Case Study | Conservation

Reclaiming a Massive Mural, Inch by Inch

The art: Chester County Courthouse Mural

The restoration: With an extensive renovation of the courthouse planned, we were commissioned to restore a five-foot by 16-foot mural so that it could be hung in the new generation of the building. It was dirty and it had a number of areas where the paint had eroded. But the sheer size posed the greatest challenge.

The painting was faced with Japanese tissue paper and coated with a thin layer of liquid BEVA 371 Solution to stabilize the brittle paint as the mural was removed, packed, and transported. The canvas was then carefully detached from the wall with a scalpel and wrapped around a large plastic tube.

Back at the studio, bits of glue and plaster that remained attached to the verso of the canvas were scraped off with a scalpel. Every piece of extraneous material had to be removed to ensure a smooth relining, or affixing a new backing material to the canvas, enabling the paint to receive a moisture treatment and stabilize. Because of its size, the mural was relined in sections.

The relining complete, the cleaning began. Solvents were applied with cotton swabs, which saturated the tissue paper and broke down the BEVA. From there, the mural was cleaned square inch by square inch using cotton swabs. The solvents were gradually increased so as to ensure that the pigment wasn't distorted.

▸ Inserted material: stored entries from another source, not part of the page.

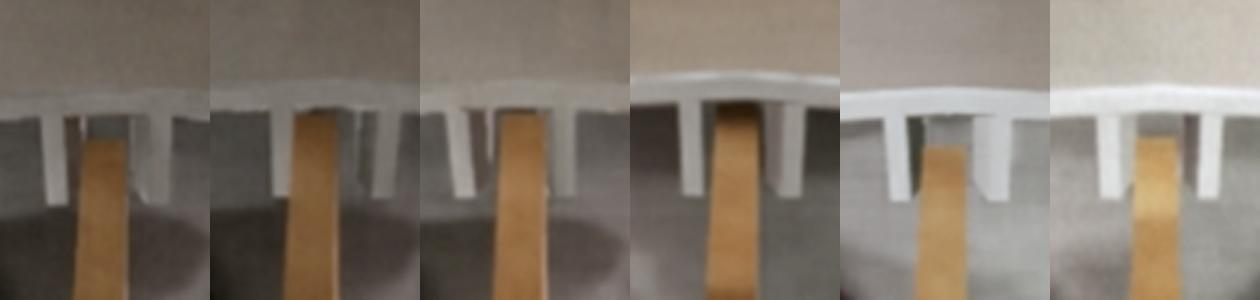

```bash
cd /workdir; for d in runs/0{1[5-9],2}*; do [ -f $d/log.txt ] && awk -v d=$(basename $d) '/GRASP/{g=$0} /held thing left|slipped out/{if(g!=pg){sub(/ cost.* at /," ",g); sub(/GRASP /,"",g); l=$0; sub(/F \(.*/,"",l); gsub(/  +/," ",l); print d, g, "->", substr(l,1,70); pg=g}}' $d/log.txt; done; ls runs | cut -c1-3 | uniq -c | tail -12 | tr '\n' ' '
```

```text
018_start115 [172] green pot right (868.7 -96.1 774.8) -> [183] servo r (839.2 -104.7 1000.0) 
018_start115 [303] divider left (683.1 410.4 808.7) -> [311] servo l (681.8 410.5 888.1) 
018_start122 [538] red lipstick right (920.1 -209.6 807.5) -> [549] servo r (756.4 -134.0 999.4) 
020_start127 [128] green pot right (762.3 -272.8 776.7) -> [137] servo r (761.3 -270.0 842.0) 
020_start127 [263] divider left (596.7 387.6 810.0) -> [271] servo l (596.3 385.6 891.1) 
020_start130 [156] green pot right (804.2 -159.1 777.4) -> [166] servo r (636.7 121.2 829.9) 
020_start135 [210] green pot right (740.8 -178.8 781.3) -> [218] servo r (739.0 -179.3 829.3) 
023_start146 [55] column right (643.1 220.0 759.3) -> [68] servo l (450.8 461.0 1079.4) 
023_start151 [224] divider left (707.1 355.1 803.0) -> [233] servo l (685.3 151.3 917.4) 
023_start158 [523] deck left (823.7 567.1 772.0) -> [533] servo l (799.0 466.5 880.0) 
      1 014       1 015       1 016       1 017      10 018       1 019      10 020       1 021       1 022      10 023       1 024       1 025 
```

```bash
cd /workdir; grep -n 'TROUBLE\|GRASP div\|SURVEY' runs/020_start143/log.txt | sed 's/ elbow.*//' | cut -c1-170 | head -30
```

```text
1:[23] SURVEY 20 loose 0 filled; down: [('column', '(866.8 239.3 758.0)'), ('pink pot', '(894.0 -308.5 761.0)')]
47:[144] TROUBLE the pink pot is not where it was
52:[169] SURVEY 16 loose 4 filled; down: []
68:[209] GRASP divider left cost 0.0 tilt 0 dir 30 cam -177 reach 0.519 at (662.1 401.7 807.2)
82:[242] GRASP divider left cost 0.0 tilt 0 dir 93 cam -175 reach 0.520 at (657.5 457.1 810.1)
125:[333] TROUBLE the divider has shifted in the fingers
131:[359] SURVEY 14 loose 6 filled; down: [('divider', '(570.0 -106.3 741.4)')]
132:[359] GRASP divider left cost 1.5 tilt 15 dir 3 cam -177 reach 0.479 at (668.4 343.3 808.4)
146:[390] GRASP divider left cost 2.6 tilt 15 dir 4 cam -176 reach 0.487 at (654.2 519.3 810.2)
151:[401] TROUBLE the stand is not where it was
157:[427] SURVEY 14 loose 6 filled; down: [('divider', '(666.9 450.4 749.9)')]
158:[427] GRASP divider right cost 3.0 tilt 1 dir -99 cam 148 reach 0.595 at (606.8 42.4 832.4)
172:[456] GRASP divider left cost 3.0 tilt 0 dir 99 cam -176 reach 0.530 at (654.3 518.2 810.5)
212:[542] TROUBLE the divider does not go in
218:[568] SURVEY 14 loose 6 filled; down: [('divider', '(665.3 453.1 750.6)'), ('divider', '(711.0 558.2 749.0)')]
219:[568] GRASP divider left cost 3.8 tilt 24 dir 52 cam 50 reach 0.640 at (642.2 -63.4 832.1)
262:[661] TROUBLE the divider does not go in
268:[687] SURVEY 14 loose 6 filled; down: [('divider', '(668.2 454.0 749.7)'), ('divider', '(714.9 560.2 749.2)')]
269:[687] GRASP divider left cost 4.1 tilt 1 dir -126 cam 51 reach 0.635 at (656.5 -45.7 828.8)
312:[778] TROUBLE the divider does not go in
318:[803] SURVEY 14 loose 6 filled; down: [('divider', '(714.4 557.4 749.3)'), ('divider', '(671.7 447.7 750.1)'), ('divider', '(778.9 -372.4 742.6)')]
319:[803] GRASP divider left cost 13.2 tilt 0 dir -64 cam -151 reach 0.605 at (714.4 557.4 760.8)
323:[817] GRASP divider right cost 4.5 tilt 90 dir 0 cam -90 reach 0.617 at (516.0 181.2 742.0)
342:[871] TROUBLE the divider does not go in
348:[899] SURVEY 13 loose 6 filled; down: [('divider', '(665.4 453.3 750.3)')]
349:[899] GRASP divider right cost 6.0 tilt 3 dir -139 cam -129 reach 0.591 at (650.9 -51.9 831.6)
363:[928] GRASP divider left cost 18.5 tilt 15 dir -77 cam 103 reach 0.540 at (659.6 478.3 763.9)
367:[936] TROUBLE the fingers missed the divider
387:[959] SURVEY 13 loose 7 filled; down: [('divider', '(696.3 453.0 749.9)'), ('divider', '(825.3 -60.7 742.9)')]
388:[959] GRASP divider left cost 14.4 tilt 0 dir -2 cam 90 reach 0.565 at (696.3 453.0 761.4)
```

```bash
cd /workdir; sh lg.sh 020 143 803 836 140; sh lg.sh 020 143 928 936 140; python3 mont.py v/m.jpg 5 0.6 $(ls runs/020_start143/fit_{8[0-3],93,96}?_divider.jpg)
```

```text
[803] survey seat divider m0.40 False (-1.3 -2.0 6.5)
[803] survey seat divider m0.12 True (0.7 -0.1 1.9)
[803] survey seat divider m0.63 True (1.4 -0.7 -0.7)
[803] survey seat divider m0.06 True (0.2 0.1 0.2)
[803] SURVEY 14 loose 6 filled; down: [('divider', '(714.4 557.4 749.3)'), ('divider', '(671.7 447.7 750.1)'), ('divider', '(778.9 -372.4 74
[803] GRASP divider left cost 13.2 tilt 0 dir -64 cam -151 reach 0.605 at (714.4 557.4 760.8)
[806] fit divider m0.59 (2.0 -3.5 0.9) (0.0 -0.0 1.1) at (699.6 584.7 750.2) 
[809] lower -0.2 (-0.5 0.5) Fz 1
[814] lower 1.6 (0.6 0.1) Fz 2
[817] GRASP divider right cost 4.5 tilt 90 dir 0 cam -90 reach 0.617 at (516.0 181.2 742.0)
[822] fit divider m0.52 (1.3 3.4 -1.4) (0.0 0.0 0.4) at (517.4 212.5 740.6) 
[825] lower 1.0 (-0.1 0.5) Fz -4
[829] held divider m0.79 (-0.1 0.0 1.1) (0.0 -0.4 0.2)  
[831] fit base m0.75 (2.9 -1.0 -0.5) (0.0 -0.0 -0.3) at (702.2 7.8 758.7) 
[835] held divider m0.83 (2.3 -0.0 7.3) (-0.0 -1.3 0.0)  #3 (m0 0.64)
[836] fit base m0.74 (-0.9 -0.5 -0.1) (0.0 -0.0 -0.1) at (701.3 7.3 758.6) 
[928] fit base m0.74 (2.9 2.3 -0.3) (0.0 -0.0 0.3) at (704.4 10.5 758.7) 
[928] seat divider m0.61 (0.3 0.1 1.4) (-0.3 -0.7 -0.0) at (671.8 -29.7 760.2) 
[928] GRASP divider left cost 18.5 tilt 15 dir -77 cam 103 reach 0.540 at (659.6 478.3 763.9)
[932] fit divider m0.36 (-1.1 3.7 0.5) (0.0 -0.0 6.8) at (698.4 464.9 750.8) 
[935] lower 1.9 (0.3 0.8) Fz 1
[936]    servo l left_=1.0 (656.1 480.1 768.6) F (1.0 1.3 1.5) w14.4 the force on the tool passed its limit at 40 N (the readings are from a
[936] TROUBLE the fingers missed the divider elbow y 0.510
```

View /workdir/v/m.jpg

In-painting followed. It entails filling in the areas of missing paint in a manner that remains true to the artist's intentions. Special care was taken to match the pigments as closely as possible. Two layers of varnish are applied to the entire mural, one before the in-painting, to separate the original from the art conservation work, and another immediately after.

The canvas was then rolled around a plastic tube for safe transport back to the museum, where it was mounted on a stretcher—another twist to accommodate the massive size—and hung.